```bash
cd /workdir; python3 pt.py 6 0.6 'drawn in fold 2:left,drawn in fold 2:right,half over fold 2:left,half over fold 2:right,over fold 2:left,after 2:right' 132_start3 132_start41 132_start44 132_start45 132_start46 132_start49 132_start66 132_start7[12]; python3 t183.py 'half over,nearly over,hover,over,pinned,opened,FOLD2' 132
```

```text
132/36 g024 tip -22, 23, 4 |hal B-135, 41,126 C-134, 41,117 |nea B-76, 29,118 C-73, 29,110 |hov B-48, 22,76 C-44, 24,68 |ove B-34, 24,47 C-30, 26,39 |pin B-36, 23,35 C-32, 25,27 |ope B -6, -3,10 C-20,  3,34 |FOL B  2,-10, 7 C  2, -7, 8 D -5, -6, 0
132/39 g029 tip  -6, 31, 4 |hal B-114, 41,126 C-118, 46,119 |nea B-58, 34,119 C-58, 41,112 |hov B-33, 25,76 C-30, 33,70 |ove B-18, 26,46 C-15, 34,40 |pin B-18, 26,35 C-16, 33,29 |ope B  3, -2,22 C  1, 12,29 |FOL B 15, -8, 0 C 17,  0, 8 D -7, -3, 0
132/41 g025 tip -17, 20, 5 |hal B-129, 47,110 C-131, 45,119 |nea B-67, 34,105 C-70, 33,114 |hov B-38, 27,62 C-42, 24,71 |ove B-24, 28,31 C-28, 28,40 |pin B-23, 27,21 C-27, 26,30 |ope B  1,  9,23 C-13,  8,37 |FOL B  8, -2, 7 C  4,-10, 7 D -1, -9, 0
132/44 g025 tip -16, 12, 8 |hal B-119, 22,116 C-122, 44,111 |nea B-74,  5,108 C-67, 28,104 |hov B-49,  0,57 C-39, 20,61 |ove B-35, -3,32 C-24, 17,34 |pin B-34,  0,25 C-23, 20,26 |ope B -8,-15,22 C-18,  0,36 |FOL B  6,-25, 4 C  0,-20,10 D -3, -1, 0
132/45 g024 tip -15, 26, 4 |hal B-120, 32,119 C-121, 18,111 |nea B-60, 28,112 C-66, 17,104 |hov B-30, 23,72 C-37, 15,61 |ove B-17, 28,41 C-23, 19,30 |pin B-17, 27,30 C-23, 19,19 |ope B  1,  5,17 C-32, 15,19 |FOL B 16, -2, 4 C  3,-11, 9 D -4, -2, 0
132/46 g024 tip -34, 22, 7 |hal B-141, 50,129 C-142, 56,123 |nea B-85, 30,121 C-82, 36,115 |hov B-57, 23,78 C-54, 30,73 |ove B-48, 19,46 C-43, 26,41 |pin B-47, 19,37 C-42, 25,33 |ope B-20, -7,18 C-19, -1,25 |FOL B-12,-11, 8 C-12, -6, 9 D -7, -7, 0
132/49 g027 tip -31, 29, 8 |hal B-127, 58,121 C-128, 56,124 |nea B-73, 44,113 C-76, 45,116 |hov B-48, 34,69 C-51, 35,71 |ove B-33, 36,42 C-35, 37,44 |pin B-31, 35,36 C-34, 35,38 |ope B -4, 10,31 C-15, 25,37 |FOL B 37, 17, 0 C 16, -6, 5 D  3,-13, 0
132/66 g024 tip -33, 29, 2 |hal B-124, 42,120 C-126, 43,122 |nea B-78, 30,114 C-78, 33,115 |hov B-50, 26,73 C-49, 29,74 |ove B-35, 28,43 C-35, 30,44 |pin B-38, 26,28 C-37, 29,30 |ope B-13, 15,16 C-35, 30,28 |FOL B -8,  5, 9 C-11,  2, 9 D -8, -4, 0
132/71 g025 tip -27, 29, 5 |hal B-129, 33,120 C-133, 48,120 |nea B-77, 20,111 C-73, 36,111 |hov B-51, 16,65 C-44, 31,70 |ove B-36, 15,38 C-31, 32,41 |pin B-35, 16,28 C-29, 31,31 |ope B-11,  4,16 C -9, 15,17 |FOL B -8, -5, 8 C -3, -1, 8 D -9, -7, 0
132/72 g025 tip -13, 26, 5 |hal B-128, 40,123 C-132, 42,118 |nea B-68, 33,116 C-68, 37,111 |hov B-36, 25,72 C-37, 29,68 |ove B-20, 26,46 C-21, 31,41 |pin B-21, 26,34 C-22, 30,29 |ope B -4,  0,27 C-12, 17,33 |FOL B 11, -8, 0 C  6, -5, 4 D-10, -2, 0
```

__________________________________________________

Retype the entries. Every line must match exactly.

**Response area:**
```bash
cd /workdir; python3 pt.py 6 0.6 'drawn in fold 2:left,drawn in fold 2:right,half over fold 2:left,half over fold 2:right,over fold 2:left,after 2:right' 132_start3 132_start41 132_start44 132_start45 132_start46 132_start49 132_start66 132_start7[12]; python3 t183.py 'half over,nearly over,hover,over,pinned,opened,FOLD2' 132
```

```text
132/36 g024 tip -22, 23, 4 |hal B-135, 41,126 C-134, 41,117 |nea B-76, 29,118 C-73, 29,110 |hov B-48, 22,76 C-44, 24,68 |ove B-34, 24,47 C-30, 26,39 |pin B-36, 23,35 C-32, 25,27 |ope B -6, -3,10 C-20,  3,34 |FOL B  2,-10, 7 C  2, -7, 8 D -5, -6, 0
132/39 g029 tip  -6, 31, 4 |hal B-114, 41,126 C-118, 46,119 |nea B-58, 34,119 C-58, 41,112 |hov B-33, 25,76 C-30, 33,70 |ove B-18, 26,46 C-15, 34,40 |pin B-18, 26,35 C-16, 33,29 |ope B  3, -2,22 C  1, 12,29 |FOL B 15, -8, 0 C 17,  0, 8 D -7, -3, 0
132/41 g025 tip -17, 20, 5 |hal B-129, 47,110 C-131, 45,119 |nea B-67, 34,105 C-70, 33,114 |hov B-38, 27,62 C-42, 24,71 |ove B-24, 28,31 C-28, 28,40 |pin B-23, 27,21 C-27, 26,30 |ope B  1,  9,23 C-13,  8,37 |FOL B  8, -2, 7 C  4,-10, 7 D -1, -9, 0
132/44 g025 tip -16, 12, 8 |hal B-119, 22,116 C-122, 44,111 |nea B-74,  5,108 C-67, 28,104 |hov B-49,  0,57 C-39, 20,61 |ove B-35, -3,32 C-24, 17,34 |pin B-34,  0,25 C-23, 20,26 |ope B -8,-15,22 C-18,  0,36 |FOL B  6,-25, 4 C  0,-20,10 D -3, -1, 0
132/45 g024 tip -15, 26, 4 |hal B-120, 32,119 C-121, 18,111 |nea B-60, 28,112 C-66, 17,104 |hov B-30, 23,72 C-37, 15,61 |ove B-17, 28,41 C-23, 19,30 |pin B-17, 27,30 C-23, 19,19 |ope B  1,  5,17 C-32, 15,19 |FOL B 16, -2, 4 C  3,-11, 9 D -4, -2, 0
132/46 g024 tip -34, 22, 7 |hal B-141, 50,129 C-142, 56,123 |nea B-85, 30,121 C-82, 36,115 |hov B-57, 23,78 C-54, 30,73 |ove B-48, 19,46 C-43, 26,41 |pin B-47, 19,37 C-42, 25,33 |ope B-20, -7,18 C-19, -1,25 |FOL B-12,-11, 8 C-12, -6, 9 D -7, -7, 0
132/49 g027 tip -31, 29, 8 |hal B-127, 58,121 C-128, 56,124 |nea B-73, 44,113 C-76, 45,116 |hov B-48, 34,69 C-51, 35,71 |ove B-33, 36,42 C-35, 37,44 |pin B-31, 35,36 C-34, 35,38 |ope B -4, 10,31 C-15, 25,37 |FOL B 37, 17, 0 C 16, -6, 5 D  3,-13, 0
132/66 g024 tip -33, 29, 2 |hal B-124, 42,120 C-126, 43,122 |nea B-78, 30,114 C-78, 33,115 |hov B-50, 26,73 C-49, 29,74 |ove B-35, 28,43 C-35, 30,44 |pin B-38, 26,28 C-37, 29,30 |ope B-13, 15,16 C-35, 30,28 |FOL B -8,  5, 9 C-11,  2, 9 D -8, -4, 0
132/71 g025 tip -27, 29, 5 |hal B-129, 33,120 C-133, 48,120 |nea B-77, 20,111 C-73, 36,111 |hov B-51, 16,65 C-44, 31,70 |ove B-36, 15,38 C-31, 32,41 |pin B-35, 16,28 C-29, 31,31 |ope B-11,  4,16 C -9, 15,17 |FOL B -8, -5, 8 C -3, -1, 8 D -9, -7, 0
132/72 g025 tip -13, 26, 5 |hal B-128, 40,123 C-132, 42,118 |nea B-68, 33,116 C-68, 37,111 |hov B-36, 25,72 C-37, 29,68 |ove B-20, 26,46 C-21, 31,41 |pin B-21, 26,34 C-22, 30,29 |ope B -4,  0,27 C-12, 17,33 |FOL B 11, -8, 0 C  6, -5, 4 D-10, -2, 0
```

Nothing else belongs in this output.